Although women’s participation in World War II was more active than it may seem at first glance, their role was primarily in the rearguard, working in the war industry or in auxiliary positions in logistics, for example.
Of course, there was no shortage of cases of female partisans and guerrillas, but the almost absolute protagonism was played by the Soviets, who were in the front line and have left many names for posterity as snipers or pilots, for example. The case of Mariya Oktyabrskaya is a bit special because she not only drove a tank but also paid for its manufacture with her own money. And all to avenge her husband’s death.
Her name was Mariya Vasilyevna Garagulia and she was born in Kiyat, a village in the Taurid governorate of Crimea, where she was born in 1905. Ukrainian, therefore. As one of more than ten children, her family could not live in abundance but neither in poverty, since they were kulaks (the highest stratum of the peasantry).
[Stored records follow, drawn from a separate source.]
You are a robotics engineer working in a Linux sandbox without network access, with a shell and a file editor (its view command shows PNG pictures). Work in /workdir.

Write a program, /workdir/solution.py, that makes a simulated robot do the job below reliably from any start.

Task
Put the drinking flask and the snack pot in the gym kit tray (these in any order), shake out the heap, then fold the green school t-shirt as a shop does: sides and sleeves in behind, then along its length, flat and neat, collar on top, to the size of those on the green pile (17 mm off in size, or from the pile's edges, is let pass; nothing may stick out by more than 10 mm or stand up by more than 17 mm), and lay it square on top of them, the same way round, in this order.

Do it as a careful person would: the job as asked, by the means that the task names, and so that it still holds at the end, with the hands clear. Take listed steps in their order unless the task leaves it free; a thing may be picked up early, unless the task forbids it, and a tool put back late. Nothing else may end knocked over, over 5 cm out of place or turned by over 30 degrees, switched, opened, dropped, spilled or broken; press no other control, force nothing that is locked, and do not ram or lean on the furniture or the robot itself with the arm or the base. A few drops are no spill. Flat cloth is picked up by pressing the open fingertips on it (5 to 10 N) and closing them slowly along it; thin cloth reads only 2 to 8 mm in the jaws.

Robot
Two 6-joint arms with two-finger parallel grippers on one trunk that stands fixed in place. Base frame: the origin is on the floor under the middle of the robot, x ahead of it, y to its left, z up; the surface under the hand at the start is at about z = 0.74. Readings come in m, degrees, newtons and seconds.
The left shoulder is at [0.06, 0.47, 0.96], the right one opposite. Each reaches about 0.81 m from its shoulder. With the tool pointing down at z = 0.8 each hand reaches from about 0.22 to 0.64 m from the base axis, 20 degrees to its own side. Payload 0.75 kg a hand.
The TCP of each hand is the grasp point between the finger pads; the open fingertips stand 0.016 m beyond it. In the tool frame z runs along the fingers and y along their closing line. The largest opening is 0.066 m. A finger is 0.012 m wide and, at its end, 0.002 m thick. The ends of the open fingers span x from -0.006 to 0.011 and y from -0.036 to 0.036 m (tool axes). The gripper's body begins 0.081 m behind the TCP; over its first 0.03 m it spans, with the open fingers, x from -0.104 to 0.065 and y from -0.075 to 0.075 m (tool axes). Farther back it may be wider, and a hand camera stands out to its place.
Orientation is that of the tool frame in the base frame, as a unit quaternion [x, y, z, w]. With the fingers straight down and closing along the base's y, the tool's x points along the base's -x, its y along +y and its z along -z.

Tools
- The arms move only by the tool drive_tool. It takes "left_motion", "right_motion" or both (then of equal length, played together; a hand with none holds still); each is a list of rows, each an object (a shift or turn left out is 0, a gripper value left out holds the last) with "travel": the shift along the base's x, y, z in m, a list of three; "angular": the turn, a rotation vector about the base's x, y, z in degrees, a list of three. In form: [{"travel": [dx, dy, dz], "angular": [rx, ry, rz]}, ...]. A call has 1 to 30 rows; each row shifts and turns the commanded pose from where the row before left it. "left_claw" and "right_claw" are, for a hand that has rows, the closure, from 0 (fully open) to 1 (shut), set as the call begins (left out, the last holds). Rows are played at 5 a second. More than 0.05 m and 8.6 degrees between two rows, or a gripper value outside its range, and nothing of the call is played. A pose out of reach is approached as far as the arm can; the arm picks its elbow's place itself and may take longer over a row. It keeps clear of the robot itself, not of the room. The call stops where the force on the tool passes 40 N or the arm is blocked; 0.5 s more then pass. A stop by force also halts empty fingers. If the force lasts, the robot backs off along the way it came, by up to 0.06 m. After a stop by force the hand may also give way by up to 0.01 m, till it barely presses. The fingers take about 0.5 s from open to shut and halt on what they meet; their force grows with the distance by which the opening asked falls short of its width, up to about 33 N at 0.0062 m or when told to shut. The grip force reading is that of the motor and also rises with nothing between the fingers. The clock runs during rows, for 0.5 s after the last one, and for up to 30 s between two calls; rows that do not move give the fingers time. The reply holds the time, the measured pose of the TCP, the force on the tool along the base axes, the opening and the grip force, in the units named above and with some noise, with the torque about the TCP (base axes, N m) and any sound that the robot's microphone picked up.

This did not free them from being suspected of being resistant to the revolution and they had to submit to the collectivization law that Stalin enacted in January 1930 to redistribute their lands and surplus production.
There were some kulaks executed and others reinserted in work camps; Mariya’s family was given the intermediate destination, which was deportation. They escaped from the dreaded Siberia but ended up beyond the Urals, in a village in the Sverdlovsk Oblast called Bayanovka. However, she did not have to make that long journey because by then, since 1925, she was already married to Ilya Phaedotovich Riyadnenko, a cavalry officer, and they agreed together to adopt the name Oktyabrskaya (October, an allusion to the Oktyabrskaya Revolyutsiya or October Revolution).
Since she was young she had left the farm, living first in Sevastopol and then in Dhzankoy, to work in a cannery or as a telephone operator without ever losing her characteristic elegance. Her husband’s profession forced her to leave the stable working world to follow him in the various assignments around Crimea.
In contact with that barracks world, Mariya learned to drive, to practice first aid and even to use various weapons, while at the same time integrating herself into the corresponding military wives’ council that formed each unit: “Marry a military man and you will serve in the army; being an officer’s wife is not only a proud woman, but also a responsible one,” she once said.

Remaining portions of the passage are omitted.